Well the SHTF  with the wife again, at 210am. Last night to not keep secrets I told her I was going to dress today for my appointment. Her cheerful mood dropped some. then last night I get up to use the restroom and turn up the heat a little. I meet her at the bedroom door. As she makes her way to the bathroom too. She says, we need to talk.

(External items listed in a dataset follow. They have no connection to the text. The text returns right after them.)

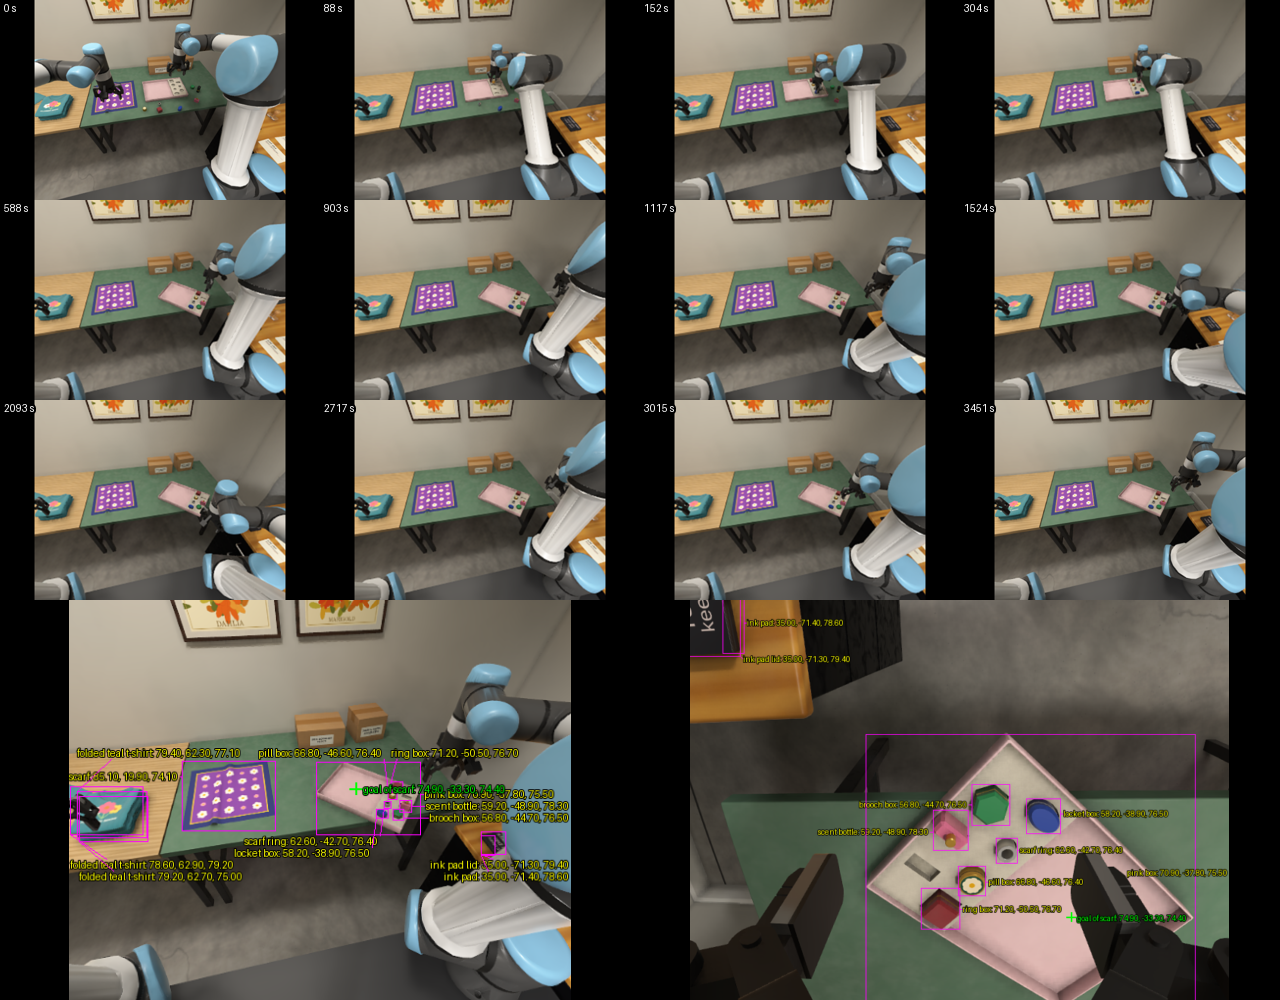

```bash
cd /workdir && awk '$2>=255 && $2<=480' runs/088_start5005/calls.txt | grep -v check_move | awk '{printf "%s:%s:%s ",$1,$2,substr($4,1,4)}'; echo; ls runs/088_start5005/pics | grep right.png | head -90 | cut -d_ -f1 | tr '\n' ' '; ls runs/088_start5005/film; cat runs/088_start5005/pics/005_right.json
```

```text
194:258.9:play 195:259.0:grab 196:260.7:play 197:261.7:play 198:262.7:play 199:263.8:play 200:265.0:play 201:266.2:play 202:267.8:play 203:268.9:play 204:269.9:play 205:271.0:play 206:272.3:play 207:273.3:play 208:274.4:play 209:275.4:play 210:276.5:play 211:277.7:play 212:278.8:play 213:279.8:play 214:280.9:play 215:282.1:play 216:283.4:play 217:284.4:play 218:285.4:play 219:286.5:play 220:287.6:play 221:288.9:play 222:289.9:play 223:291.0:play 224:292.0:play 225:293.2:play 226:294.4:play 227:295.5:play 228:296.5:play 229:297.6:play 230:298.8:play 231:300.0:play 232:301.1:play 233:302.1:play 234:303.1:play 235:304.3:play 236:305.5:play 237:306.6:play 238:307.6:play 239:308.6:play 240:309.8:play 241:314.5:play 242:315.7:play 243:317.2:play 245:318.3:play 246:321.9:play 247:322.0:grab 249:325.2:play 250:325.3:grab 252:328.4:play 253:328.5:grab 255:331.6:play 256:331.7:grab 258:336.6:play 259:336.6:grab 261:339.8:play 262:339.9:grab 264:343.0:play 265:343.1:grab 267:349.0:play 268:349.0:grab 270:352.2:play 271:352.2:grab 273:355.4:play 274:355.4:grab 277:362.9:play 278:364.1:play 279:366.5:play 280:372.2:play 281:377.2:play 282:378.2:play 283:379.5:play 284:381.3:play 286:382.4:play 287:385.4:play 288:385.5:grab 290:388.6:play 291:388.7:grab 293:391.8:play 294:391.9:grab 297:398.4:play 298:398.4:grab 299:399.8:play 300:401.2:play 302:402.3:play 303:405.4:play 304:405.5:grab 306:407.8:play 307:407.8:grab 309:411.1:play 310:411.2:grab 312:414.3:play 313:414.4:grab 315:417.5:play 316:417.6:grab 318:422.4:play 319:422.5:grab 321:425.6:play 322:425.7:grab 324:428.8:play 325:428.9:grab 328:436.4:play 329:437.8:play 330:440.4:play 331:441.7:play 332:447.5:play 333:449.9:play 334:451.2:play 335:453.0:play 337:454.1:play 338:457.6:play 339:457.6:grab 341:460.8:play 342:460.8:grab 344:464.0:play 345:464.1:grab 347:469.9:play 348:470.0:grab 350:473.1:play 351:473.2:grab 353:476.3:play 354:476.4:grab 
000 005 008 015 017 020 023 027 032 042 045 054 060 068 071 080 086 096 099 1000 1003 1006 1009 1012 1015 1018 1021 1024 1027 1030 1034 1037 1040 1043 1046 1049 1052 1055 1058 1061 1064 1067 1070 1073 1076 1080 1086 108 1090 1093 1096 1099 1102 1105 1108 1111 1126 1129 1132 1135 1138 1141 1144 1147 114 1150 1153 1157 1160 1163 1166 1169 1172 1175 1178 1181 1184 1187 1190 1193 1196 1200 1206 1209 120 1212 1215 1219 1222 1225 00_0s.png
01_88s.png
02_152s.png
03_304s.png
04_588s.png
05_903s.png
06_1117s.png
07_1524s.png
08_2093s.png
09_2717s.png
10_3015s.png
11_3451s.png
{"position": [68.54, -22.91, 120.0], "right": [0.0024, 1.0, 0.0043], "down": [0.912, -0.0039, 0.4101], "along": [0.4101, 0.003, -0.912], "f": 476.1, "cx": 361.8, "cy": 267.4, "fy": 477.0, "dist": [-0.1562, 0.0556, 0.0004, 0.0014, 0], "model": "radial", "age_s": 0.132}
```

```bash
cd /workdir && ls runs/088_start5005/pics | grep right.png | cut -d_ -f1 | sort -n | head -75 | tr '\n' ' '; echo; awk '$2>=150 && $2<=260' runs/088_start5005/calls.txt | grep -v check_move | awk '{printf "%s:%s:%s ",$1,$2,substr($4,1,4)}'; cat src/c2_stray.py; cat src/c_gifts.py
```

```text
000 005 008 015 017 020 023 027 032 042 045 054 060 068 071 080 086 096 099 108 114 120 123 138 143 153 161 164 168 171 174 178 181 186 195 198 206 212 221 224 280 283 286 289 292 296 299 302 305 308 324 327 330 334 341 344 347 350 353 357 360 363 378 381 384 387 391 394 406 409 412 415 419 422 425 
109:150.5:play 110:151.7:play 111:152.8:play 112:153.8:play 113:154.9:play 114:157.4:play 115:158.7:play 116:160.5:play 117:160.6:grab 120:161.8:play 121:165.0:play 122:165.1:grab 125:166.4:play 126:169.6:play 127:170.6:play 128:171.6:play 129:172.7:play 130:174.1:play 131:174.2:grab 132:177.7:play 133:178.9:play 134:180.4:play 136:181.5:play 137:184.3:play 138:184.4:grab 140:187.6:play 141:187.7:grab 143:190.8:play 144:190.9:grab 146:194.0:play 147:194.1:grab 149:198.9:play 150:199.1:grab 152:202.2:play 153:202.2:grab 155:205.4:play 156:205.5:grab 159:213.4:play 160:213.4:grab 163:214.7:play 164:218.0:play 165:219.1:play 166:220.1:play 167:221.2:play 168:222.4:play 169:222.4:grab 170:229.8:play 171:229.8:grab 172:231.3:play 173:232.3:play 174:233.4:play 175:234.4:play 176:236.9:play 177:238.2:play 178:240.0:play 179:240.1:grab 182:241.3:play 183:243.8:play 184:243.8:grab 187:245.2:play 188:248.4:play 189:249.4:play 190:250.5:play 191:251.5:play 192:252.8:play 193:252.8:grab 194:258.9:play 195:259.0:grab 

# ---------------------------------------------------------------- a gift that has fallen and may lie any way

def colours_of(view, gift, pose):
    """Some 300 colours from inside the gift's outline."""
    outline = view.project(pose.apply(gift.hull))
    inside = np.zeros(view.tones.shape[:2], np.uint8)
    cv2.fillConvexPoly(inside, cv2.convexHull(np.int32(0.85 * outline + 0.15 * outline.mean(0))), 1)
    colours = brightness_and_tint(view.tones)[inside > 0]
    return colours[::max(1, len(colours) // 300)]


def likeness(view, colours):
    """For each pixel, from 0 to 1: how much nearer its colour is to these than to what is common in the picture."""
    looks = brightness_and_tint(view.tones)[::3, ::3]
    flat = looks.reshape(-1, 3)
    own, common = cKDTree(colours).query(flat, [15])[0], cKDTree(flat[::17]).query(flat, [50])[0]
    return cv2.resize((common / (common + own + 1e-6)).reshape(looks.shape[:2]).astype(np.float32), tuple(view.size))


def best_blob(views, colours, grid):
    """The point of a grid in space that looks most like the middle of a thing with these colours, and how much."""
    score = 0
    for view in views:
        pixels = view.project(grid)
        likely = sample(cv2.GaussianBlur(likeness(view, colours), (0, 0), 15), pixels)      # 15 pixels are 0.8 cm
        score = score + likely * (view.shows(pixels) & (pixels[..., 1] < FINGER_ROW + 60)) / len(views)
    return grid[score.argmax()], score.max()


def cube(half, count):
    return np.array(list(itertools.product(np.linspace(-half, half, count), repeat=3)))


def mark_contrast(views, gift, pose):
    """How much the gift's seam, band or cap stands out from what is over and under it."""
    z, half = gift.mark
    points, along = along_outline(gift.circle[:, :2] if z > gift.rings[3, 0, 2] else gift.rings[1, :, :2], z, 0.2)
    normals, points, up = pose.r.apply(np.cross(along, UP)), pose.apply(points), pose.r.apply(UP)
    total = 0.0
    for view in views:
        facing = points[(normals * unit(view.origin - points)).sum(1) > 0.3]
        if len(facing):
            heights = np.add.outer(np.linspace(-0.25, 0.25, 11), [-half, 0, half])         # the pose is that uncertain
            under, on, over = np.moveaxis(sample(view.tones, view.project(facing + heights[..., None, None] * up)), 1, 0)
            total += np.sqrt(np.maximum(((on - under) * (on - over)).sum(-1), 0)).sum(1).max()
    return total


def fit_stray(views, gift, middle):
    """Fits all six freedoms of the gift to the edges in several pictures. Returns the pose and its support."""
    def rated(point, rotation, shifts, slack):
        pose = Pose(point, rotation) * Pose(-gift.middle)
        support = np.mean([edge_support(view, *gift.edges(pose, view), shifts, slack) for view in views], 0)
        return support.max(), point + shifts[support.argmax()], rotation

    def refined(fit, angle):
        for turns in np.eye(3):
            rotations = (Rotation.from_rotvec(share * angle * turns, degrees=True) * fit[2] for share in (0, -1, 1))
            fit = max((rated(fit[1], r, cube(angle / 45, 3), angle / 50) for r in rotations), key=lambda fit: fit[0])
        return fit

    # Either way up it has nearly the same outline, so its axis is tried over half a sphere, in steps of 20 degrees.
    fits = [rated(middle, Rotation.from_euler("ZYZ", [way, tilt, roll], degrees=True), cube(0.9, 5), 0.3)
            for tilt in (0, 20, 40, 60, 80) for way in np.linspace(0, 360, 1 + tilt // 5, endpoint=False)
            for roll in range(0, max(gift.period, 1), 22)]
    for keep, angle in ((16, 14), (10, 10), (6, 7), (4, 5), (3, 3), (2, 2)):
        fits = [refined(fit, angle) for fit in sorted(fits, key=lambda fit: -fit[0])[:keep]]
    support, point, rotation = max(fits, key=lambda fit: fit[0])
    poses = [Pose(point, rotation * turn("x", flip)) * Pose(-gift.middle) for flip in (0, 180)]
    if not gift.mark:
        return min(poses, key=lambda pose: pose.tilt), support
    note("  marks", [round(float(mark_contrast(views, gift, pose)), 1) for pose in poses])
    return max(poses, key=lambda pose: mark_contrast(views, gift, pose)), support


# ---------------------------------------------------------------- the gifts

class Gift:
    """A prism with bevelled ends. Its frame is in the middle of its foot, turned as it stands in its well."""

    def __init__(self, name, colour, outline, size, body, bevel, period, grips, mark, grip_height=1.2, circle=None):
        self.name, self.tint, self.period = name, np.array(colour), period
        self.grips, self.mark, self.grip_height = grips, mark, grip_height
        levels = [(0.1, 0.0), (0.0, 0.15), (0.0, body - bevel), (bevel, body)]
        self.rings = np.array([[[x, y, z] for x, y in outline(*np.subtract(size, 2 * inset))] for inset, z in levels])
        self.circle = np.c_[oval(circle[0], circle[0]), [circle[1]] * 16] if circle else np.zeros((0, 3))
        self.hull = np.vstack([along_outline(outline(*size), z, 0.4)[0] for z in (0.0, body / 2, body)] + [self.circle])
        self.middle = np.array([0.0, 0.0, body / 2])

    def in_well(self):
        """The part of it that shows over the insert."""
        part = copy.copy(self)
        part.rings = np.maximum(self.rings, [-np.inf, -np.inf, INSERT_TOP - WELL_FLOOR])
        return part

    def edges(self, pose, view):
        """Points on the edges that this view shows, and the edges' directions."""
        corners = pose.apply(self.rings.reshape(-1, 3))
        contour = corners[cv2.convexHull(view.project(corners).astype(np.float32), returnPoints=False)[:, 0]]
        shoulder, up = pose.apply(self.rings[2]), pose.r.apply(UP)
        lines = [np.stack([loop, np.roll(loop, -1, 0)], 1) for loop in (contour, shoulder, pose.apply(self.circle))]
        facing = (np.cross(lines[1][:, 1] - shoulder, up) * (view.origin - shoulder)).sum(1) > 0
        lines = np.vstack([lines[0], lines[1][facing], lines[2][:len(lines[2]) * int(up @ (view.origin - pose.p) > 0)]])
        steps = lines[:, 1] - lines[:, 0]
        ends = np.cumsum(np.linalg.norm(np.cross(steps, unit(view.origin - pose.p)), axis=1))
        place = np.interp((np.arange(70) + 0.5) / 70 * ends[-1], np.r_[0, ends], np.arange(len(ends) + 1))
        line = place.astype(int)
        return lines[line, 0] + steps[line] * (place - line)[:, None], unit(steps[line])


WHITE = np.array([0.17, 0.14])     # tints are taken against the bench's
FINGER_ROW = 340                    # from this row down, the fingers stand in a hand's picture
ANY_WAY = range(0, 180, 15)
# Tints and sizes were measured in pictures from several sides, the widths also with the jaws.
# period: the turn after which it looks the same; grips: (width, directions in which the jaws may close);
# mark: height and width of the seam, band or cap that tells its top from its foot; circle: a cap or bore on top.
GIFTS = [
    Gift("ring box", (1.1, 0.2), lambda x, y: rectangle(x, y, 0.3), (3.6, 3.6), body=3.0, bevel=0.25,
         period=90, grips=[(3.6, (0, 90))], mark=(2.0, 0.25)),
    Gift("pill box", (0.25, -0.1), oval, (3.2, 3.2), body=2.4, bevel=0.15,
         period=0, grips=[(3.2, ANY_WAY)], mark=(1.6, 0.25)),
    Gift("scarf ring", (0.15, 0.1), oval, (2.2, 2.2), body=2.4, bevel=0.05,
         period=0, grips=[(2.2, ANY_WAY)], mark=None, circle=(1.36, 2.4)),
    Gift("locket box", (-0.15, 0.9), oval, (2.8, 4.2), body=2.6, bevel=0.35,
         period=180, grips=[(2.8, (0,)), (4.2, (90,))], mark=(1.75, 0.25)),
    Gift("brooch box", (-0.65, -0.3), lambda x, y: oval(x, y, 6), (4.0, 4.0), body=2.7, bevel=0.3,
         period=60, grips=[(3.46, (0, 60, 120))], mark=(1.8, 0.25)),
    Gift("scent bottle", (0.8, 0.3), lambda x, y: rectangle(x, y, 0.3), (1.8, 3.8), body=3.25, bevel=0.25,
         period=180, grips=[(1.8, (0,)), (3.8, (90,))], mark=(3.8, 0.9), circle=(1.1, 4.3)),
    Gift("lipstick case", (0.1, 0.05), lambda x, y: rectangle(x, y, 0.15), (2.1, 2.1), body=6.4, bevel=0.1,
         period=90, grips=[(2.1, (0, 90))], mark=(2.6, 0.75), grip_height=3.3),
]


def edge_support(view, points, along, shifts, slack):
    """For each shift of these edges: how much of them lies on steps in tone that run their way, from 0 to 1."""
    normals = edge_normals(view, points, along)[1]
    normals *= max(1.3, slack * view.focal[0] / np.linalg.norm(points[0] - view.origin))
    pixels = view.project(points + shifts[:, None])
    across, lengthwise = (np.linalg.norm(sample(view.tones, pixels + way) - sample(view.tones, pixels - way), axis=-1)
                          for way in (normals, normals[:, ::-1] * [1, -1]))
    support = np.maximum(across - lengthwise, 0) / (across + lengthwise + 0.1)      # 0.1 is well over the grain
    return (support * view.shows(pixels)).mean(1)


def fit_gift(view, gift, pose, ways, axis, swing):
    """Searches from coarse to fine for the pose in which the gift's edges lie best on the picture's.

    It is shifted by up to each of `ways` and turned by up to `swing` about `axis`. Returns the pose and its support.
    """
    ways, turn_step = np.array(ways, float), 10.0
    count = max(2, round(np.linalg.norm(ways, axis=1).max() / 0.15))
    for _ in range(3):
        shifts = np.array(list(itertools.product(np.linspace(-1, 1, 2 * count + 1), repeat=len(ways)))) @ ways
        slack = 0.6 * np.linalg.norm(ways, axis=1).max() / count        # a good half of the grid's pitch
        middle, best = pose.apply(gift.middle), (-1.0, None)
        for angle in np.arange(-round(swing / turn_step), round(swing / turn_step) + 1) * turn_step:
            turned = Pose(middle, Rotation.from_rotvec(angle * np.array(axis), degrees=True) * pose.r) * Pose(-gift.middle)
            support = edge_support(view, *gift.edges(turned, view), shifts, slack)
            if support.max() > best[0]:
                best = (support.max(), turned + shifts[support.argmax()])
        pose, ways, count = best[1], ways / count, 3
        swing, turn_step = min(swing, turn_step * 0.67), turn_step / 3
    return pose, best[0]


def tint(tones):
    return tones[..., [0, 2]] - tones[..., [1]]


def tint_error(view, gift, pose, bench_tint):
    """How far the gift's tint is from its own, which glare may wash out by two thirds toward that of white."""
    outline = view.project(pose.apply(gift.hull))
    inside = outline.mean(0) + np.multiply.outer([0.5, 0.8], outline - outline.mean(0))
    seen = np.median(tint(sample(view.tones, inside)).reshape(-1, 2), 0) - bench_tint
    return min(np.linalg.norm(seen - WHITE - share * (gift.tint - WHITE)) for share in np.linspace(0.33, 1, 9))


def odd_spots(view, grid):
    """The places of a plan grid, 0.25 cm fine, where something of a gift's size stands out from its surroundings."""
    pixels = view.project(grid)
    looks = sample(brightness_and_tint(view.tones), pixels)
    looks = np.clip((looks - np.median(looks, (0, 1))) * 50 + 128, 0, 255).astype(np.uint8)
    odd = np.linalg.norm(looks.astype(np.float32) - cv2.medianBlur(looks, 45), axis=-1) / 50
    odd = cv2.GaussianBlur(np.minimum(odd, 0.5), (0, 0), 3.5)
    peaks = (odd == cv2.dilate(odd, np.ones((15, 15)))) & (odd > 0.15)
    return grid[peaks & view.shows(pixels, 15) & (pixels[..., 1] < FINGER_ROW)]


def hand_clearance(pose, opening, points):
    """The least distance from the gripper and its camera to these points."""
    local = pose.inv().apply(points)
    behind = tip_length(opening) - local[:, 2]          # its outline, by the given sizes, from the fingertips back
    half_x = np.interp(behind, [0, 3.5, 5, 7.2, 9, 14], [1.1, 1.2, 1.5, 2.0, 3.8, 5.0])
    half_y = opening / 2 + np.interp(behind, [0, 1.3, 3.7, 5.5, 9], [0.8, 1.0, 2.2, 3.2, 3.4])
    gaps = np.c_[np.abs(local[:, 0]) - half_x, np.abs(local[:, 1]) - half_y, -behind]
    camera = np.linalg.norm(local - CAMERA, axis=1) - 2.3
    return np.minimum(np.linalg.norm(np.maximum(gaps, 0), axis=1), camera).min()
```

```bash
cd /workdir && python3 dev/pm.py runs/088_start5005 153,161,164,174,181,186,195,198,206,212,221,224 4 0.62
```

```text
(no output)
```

So she joins me back in bed. she starts by saying that she thought my gender identity was a midlife crisis. That it had passed. she went on to say that our oldest just let me back into his life and that I may have blew the chance to see my grandkids.  that it hasn't even been a year. My daughter in law may have wanted to let me wait 18 month to 2 years of me not dressing for me to visit them. The she won't lie to him and if asked she will tell him. Oh, Dad has been alright but last Thursday he dressed. I mostly remain silent, I did however tell her that sometimes crossdressers dress.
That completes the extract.